Takiej podwyżki rent i emerytur seniorzy nie widzieli od lat. Szykuje się rekordowa waloryzacja
Przyszłoroczna waloryzacja ren i emerytur ma być rekordowa. Głównie dlatego, że ceny towarów i usług też rosną w zastraszającym tempie.

Waloryzacja rent i emerytur bierze pod uwagę inflację i wzrost wynagrodzeń w roku poprzedzającym podwyżkę. Dane ogłasza w lutym prezes GUS i wtedy rząd wie dokładnie, o ile podniesie renty i emerytury. Bo właśnie dynamika cen, a także realny wzrost płac w głównej mierze decydują o poziomie waloryzacji. W przyjętym pod koniec sierpnia projekcie budżetu kraju na przyszły rok wpisano, że te świadczenia wzrosną o 4,89 proc. W środę Marlena Maląg, minister rodziny i polityki społecznej w radiowych „Sygnałach Dnia” zasugerowała, że waloryzacja może być jeszcze wyższa.
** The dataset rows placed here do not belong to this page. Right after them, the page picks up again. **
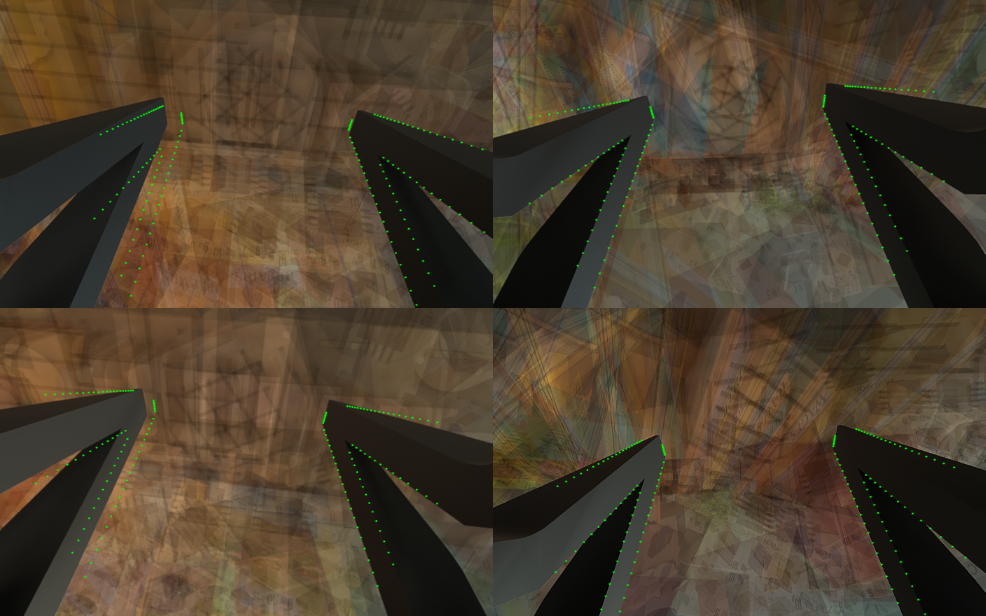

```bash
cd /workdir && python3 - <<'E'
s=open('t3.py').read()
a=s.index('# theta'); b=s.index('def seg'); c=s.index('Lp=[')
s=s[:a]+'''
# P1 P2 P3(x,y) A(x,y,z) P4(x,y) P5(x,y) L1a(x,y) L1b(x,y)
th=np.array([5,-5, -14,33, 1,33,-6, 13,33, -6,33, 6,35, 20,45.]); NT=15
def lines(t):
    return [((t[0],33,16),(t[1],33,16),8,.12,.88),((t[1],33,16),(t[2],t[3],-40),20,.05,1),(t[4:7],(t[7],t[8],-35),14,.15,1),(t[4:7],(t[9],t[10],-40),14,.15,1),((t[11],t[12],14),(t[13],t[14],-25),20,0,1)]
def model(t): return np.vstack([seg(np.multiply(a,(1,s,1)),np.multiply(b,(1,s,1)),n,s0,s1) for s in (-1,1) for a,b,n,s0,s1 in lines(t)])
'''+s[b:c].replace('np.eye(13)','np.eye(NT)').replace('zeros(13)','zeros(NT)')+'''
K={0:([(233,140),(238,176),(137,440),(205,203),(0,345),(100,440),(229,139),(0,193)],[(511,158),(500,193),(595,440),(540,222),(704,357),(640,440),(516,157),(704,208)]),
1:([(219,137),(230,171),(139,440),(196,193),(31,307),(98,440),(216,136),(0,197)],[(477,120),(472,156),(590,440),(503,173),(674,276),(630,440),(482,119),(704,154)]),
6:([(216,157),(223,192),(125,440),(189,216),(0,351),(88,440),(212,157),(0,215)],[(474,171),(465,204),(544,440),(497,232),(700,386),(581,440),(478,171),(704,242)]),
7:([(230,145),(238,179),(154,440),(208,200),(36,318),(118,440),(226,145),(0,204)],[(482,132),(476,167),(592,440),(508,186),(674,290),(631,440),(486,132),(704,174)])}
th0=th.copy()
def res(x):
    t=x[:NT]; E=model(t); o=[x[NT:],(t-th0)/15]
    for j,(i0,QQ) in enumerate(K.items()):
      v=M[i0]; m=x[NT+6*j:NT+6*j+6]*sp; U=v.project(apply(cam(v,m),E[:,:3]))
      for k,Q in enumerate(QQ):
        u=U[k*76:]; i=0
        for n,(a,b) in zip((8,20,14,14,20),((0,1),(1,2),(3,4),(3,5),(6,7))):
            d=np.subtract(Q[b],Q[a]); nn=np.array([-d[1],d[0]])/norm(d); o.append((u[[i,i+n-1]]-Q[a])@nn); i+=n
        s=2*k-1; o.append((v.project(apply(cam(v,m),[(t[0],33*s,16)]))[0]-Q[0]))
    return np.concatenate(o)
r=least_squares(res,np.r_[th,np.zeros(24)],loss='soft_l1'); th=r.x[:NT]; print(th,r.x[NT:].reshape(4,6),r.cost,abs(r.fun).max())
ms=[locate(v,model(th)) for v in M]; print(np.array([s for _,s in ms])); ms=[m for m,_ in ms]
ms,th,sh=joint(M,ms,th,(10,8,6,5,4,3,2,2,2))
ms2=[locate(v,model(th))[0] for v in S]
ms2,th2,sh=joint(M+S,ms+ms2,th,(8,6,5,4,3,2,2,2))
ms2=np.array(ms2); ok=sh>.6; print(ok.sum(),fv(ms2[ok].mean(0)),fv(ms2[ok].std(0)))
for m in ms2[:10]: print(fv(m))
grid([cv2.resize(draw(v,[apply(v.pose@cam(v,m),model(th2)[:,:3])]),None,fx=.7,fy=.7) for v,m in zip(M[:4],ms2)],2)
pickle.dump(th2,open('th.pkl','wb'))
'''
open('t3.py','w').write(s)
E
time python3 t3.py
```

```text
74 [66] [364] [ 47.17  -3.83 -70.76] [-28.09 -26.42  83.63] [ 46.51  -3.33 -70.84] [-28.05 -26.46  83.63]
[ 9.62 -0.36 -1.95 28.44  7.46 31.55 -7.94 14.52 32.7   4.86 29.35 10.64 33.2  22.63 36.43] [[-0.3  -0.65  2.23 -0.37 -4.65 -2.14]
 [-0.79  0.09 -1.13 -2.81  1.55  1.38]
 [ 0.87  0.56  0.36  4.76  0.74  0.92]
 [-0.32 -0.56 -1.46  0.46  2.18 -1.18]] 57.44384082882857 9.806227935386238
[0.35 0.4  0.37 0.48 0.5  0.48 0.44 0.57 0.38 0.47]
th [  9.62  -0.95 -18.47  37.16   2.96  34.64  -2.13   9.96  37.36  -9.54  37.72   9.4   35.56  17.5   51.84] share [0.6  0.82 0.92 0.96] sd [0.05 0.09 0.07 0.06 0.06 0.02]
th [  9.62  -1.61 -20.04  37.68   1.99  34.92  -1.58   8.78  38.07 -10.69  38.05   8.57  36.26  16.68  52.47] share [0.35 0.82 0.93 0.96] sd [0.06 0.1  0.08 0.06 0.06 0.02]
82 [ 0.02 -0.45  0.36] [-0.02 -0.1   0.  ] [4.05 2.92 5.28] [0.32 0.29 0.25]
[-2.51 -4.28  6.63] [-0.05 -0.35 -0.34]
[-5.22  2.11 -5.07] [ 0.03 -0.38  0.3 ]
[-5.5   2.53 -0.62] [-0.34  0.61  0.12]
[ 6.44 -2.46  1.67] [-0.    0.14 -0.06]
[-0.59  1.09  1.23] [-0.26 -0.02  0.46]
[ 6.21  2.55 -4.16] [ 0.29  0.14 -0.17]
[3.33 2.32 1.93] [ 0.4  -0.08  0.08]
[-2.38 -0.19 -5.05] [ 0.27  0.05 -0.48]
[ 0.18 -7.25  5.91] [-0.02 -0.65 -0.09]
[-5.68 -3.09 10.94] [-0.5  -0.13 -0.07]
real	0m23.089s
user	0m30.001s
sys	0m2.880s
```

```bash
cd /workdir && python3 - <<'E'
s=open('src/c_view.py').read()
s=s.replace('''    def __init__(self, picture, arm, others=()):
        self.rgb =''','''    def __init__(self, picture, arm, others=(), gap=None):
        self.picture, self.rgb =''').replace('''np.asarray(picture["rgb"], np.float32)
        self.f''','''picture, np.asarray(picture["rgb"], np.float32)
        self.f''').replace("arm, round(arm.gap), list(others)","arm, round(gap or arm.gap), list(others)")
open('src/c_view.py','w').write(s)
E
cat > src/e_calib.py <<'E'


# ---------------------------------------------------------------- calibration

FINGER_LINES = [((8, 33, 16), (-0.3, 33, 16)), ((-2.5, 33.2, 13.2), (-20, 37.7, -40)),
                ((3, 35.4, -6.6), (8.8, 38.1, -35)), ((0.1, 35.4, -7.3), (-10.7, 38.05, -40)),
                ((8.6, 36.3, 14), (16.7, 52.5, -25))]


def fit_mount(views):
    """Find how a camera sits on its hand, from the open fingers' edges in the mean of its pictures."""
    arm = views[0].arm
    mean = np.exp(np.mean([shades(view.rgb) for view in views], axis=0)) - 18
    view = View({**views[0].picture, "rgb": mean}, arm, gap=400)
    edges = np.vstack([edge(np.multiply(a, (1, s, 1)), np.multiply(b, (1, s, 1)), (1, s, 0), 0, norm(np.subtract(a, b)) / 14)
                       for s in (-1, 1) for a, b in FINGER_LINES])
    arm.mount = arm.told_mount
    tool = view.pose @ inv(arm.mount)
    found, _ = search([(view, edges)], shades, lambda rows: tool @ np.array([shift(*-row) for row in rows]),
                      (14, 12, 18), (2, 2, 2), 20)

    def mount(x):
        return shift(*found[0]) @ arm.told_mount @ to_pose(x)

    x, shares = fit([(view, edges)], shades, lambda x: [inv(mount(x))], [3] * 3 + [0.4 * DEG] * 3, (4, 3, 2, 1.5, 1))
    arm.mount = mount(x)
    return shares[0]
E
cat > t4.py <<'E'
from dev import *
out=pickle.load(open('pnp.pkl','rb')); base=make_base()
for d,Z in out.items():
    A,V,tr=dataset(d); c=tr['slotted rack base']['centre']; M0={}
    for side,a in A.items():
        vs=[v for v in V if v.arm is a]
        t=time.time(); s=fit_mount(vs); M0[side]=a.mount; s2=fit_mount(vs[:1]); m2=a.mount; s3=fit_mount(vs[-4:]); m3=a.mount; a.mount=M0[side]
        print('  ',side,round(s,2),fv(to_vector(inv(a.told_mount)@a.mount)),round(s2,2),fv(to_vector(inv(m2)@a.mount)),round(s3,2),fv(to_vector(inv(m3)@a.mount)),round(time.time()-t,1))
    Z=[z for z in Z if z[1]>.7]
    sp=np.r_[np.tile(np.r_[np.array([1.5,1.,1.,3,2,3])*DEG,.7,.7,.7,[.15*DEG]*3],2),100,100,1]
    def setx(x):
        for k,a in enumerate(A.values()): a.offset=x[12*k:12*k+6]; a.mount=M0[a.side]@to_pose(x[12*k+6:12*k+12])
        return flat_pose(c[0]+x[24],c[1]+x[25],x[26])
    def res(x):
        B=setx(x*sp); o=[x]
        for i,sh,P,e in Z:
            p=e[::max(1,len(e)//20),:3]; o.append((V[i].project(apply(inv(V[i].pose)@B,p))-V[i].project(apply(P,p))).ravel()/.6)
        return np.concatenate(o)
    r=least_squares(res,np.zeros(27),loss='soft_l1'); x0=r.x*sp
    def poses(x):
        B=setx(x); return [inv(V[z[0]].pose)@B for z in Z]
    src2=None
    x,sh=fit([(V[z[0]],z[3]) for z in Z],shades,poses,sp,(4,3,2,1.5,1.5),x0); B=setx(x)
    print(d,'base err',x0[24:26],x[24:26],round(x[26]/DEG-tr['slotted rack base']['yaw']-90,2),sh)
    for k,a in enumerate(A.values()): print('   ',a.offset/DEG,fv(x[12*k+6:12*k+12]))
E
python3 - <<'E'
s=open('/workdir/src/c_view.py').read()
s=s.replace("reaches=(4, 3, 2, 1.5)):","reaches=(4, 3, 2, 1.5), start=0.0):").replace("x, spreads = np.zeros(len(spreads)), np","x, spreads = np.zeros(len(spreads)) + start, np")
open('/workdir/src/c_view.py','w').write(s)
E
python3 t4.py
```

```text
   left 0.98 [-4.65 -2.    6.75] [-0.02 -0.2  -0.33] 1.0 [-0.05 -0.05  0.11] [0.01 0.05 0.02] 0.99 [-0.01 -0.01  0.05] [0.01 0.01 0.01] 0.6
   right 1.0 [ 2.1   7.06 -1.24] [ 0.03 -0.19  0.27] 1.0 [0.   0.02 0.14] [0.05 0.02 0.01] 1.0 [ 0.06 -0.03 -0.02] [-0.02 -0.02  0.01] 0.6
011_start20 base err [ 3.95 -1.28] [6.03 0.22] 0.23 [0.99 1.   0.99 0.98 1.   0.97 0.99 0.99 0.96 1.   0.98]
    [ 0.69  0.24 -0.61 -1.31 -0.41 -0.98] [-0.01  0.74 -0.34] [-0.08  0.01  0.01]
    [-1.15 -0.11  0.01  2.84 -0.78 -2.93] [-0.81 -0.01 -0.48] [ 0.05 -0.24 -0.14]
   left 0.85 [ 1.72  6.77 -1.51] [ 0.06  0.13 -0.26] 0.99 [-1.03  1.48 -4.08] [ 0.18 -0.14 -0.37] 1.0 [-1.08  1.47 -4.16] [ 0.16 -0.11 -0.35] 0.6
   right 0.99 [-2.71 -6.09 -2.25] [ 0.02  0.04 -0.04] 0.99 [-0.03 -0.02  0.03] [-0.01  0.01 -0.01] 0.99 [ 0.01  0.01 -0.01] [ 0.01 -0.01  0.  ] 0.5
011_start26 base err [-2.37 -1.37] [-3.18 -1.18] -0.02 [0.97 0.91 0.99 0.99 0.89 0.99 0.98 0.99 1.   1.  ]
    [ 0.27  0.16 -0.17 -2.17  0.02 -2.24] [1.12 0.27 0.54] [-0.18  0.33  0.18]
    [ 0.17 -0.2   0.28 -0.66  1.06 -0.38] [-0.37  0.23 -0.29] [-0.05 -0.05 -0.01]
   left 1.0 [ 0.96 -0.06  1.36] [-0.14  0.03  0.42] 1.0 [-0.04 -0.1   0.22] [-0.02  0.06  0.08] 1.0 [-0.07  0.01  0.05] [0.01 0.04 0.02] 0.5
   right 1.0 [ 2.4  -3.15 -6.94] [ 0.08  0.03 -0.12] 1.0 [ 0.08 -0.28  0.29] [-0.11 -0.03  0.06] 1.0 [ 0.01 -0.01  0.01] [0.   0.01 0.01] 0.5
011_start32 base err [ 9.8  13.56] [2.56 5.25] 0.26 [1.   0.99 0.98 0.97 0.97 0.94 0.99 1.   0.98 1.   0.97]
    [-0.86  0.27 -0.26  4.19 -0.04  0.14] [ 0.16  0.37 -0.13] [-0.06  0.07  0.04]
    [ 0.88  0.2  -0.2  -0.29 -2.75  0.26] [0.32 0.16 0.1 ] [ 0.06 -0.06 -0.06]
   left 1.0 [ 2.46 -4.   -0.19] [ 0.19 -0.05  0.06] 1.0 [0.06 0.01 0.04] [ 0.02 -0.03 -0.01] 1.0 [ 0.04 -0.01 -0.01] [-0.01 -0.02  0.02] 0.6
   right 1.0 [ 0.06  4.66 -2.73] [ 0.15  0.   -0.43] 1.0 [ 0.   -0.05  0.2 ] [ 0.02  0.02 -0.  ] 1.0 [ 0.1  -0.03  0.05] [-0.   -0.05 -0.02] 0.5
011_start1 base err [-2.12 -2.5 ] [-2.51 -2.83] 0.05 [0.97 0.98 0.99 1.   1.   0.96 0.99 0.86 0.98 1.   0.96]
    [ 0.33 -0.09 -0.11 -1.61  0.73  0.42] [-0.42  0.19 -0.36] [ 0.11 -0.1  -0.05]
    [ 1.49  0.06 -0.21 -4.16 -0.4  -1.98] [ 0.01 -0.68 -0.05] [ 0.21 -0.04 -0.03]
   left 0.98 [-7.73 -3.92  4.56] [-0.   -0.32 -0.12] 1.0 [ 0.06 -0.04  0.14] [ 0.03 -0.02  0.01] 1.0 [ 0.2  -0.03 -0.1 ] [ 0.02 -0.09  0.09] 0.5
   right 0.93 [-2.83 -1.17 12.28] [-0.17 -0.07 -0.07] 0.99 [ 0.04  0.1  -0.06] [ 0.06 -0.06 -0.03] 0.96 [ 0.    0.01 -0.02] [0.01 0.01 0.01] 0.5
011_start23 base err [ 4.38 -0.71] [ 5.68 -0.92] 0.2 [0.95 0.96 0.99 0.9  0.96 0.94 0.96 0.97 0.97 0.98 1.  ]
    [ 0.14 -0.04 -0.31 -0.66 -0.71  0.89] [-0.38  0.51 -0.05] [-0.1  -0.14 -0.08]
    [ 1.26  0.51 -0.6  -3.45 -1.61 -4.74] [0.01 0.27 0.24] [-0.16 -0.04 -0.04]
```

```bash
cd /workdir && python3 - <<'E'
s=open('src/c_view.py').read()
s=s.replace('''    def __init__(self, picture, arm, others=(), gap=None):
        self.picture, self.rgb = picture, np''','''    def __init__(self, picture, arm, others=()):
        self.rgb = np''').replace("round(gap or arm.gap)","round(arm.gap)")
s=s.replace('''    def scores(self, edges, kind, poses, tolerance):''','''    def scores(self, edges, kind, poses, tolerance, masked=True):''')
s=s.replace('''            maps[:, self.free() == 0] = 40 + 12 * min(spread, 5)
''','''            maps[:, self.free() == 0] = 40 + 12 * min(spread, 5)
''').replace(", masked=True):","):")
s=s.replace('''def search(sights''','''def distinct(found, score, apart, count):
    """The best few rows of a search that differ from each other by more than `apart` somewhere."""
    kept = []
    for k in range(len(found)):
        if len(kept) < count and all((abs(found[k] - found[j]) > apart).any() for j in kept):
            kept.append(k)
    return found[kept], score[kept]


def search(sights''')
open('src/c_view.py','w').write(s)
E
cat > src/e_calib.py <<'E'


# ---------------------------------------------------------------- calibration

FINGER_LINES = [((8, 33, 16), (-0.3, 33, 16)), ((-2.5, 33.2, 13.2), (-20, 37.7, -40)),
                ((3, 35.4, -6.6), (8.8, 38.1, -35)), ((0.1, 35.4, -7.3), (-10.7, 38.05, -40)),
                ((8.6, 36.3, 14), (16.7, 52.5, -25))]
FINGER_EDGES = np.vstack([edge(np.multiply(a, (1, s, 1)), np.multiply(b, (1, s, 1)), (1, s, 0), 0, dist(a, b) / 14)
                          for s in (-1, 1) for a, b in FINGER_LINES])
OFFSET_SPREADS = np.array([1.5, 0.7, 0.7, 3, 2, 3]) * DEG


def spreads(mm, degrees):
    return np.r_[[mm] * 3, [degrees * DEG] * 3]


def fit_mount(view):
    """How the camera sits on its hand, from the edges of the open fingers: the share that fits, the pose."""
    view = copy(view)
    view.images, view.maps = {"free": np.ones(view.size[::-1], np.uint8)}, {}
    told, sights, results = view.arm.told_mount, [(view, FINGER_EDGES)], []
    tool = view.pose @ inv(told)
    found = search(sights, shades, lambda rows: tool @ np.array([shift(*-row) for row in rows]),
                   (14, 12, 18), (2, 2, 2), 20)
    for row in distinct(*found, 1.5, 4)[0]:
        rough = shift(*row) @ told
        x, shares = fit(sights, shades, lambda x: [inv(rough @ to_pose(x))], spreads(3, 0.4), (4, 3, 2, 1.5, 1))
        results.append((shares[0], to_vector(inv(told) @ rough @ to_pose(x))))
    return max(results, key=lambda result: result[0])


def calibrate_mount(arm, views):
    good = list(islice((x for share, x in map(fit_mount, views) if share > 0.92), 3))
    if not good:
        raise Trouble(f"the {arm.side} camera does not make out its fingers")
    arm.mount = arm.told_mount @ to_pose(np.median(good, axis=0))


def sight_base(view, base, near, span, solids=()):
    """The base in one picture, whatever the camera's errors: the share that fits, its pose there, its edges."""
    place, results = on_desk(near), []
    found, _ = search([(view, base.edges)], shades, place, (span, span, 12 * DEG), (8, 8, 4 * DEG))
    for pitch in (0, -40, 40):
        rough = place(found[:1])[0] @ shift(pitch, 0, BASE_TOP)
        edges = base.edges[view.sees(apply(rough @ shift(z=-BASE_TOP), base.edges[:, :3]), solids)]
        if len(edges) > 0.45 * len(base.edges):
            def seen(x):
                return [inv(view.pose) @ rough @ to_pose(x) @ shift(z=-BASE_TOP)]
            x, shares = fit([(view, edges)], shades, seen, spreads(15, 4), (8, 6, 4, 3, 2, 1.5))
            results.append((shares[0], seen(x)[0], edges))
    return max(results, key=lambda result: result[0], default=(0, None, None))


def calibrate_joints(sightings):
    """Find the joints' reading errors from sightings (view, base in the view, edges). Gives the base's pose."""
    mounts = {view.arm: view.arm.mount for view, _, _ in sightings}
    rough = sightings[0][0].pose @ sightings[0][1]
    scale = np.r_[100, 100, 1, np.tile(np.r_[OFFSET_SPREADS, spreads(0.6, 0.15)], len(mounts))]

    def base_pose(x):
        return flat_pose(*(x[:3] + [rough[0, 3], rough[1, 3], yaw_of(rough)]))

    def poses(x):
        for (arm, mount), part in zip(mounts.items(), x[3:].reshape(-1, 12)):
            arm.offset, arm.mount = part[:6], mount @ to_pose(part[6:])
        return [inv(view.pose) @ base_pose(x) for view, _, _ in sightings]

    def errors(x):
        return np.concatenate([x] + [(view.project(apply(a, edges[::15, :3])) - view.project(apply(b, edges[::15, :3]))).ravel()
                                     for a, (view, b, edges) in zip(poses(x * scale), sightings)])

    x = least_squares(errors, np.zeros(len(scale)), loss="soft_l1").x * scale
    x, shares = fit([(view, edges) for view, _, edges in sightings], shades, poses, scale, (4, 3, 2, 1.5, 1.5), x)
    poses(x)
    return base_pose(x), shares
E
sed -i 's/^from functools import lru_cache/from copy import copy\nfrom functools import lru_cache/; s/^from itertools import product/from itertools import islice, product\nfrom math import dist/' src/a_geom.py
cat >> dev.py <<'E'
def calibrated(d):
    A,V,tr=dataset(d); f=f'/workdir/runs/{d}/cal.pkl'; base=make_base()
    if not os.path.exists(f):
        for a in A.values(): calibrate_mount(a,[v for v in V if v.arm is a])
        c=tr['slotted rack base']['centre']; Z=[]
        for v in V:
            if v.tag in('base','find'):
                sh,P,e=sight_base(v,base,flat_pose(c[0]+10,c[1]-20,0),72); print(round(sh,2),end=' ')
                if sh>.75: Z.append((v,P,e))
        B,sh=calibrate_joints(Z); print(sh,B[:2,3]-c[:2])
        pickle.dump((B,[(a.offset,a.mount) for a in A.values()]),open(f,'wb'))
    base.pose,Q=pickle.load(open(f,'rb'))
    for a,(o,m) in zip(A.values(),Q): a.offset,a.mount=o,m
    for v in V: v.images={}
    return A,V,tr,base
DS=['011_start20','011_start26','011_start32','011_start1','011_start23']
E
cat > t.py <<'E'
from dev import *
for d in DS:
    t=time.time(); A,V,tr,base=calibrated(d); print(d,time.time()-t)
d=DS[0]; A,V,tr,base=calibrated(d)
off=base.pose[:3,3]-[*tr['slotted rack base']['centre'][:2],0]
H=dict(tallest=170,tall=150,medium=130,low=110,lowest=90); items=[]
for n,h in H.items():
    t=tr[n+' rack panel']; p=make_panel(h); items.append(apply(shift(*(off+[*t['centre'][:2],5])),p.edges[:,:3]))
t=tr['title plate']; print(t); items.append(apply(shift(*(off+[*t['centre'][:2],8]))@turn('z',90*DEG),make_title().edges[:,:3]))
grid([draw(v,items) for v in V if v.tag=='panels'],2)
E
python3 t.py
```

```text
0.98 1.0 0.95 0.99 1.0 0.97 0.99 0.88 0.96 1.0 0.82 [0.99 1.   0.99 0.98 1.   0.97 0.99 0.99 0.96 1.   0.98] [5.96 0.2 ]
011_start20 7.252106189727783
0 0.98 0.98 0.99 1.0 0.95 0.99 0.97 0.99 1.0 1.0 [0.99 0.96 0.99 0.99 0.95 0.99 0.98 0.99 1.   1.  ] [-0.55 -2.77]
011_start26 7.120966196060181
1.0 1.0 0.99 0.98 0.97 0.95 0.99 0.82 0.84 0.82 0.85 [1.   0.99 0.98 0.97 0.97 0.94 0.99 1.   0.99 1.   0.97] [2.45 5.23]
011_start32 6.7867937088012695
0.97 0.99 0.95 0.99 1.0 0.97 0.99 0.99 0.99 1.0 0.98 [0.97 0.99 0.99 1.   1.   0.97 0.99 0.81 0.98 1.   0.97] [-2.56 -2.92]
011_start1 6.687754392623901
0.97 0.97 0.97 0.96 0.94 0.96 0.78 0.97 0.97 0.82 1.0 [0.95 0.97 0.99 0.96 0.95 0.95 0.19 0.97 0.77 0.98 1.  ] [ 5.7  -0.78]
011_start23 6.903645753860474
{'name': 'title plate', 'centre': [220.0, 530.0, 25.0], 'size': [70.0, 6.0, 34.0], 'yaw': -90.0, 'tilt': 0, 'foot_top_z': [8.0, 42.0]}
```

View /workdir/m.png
Inflacja dopingowana przez koniec pandemii
To, że rząd do liczenie budżetu będzie musiał usiąść jeszcze raz było już pewne, jak GUS podał dane o inflacji za sierpień. Ekonomiści spodziewali się wskaźnika na poziomie 5,1-5,2 proc., a okazało się, że w ostatnim miesiącu wakacji letnich wzrost cen towarów i usług był na poziomie 5,5 proc. - najwyższym od 20 lat. Minister finansów Tadeusz Kościński uważa, że inflacja jest tak rekordowa przede wszystkim przez ożywienie gospodarcze po pandemii.
Do tego dochodzą jeszcze ciągle pokiereszowane łańcuchy dostaw oraz kryzys energetyczny, którego podstawowym efektem jest bardzo dynamiczna zwyżka cen surowców: węgla, gazu ziemnego i ropy.
Waloryzacja: takich zwyżek nie było od lat
Waloryzacja na poziomie ok. 5 proc. (lub więcej, o ile ceny jeszcze bardziej pognają do przodu) będzie zdecydowanie najwyższą podwyżką rent i emerytur od lat. Ostatni raz więcej niż 5 proc. waloryzacja miała miejsce w 2009 r. (6,1 proc.). Ale w kolejnych latach już tak dobrze nie było. Jeszcze w 2016 r. było to raptem 0,24 proc., a w 2017 r. - 0,44 proc.
Do tego wszystkiego rząd planuje też w przyszłym roku kolejny raz podnieść - w ramach Polskiego Ładu - kwotę wolną od podatku do 30 tys. zł. Tym samym pobierający świadczenia w wysokości do 2500 zł nie płaciliby żadnej daniny.